We wish now to extend this joint conference/journal presentation model by entering a collaboration this year with the International Conference for Systems Biology, to be held in Long Beach, California, from October 1-6, 2007. Authors of the best abstracts from the conference will be invited to submit the corresponding research articles to Molecular Systems Biology. Manuscripts will go through the standard review procedure of the journal, but if accepted, the publication fees will be paid by ICSB 2007. A special online issue of Molecular Systems Biology devoted to ICSB 2007 will feature the accepted articles.

More information on the precise procedure on the abstract submission page of the Conference. Deadline for submission of the abstracts: July 27th, 2007!

Comments (3)

“Authors of the best abstracts from the conference will be invited to submit the corresponding research articles to Molecular Systems Biology”.

What a brilliant idea! How in the world one can select the “best” abstracts from several hundreds? Why not say honestly:

“The best friends of the Editor will be invited to submit the corresponding research articles to Molecular Systems Biology”.

"The best friends of the Editor will be invited": precisely not. We took in fact great care to separate the decisions made by ICSB from the editorial decision made by Molecular Systems Biology to ensure independence of both parties.

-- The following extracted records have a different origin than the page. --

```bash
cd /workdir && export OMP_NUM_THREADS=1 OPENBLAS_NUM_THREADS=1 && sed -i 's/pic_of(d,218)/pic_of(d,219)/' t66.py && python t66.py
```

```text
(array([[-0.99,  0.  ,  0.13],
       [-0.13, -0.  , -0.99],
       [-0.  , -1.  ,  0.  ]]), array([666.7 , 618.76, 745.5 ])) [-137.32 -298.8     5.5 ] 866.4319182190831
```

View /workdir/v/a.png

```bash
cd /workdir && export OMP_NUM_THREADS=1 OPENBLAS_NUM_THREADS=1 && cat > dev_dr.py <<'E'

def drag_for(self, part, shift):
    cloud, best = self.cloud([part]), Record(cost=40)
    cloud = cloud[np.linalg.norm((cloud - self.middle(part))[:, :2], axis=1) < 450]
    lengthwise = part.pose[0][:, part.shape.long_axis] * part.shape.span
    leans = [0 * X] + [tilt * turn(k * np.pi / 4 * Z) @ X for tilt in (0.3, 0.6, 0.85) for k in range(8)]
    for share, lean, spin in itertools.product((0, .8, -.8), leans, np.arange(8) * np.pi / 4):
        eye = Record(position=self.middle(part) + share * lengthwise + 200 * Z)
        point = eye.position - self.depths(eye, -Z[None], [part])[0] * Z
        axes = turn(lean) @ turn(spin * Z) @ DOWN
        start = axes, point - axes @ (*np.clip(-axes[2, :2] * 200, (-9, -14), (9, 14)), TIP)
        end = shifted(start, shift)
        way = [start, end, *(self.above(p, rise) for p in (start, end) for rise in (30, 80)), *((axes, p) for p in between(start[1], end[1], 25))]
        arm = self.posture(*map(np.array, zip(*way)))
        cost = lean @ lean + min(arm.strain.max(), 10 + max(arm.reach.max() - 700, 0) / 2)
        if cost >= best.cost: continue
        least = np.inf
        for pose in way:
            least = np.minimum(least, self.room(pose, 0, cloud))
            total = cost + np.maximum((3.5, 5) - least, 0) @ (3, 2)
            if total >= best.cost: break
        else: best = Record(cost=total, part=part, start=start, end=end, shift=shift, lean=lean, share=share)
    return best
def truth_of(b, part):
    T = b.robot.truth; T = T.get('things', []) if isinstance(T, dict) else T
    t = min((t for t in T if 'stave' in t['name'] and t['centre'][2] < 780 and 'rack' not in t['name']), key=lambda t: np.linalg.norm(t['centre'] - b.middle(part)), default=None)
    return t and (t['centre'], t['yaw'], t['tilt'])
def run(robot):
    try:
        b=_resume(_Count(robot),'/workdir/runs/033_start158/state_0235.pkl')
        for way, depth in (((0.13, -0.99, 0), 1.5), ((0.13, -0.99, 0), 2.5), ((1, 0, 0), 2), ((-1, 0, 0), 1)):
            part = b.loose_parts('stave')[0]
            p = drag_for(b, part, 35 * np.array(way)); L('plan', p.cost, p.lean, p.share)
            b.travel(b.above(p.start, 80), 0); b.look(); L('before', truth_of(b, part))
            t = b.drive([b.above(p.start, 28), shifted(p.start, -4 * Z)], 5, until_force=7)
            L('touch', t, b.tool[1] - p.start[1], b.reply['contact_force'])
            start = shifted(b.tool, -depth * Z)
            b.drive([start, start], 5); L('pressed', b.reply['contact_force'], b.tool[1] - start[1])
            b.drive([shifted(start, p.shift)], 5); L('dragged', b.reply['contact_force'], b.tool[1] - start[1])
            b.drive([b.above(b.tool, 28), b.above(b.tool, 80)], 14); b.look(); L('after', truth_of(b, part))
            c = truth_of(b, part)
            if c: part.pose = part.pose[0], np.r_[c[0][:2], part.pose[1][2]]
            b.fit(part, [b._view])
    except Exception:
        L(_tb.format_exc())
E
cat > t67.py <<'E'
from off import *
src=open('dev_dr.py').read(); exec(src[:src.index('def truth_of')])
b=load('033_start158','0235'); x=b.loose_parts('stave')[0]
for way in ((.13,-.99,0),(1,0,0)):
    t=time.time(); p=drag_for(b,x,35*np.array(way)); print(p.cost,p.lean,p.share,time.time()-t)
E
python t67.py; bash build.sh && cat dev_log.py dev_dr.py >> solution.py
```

If you have a look at http://www.icsb-2007.org/abst_sub/index.html , you can read in more detail the procedure we will follow: "Extended abstracts submitted by an earlier deadline of July 27, 2007 will be evaluated by a committee consisting of ICSB reviewers. Authors of selected abstracts will be invited to submit full manuscripts for possible publication in Molecular Systems Biology. The full manuscripts will go through the standard review procedure of the journal, but if accepted, the publication fees (USD $3000) will be paid by ICSB 2007. Selections will be announced on August 17, 2007, and authors of selected abstracts will be requested to submit full manuscripts at http://mts-msb.nature.com in the appropriate format ( http://www.nature.com/msb/authors ; "Report" format) by October 1, 2007. Molecular Systems Biology will inform authors of the initial editorial assessment on October 14th. Review results and decisions will be issued by Molecular Systems Biology on or before December 1, 2007. Revised manuscripts will be due from authors in February 2008 and final decisions will be communicated before March 2008."

We also adopted the format of an "Extended Abstract" (500 words, 3 pages, 2 figures) to allow authors to include more information in their summaries and thus enable a more in-depth assessment than with conventional short abstracts.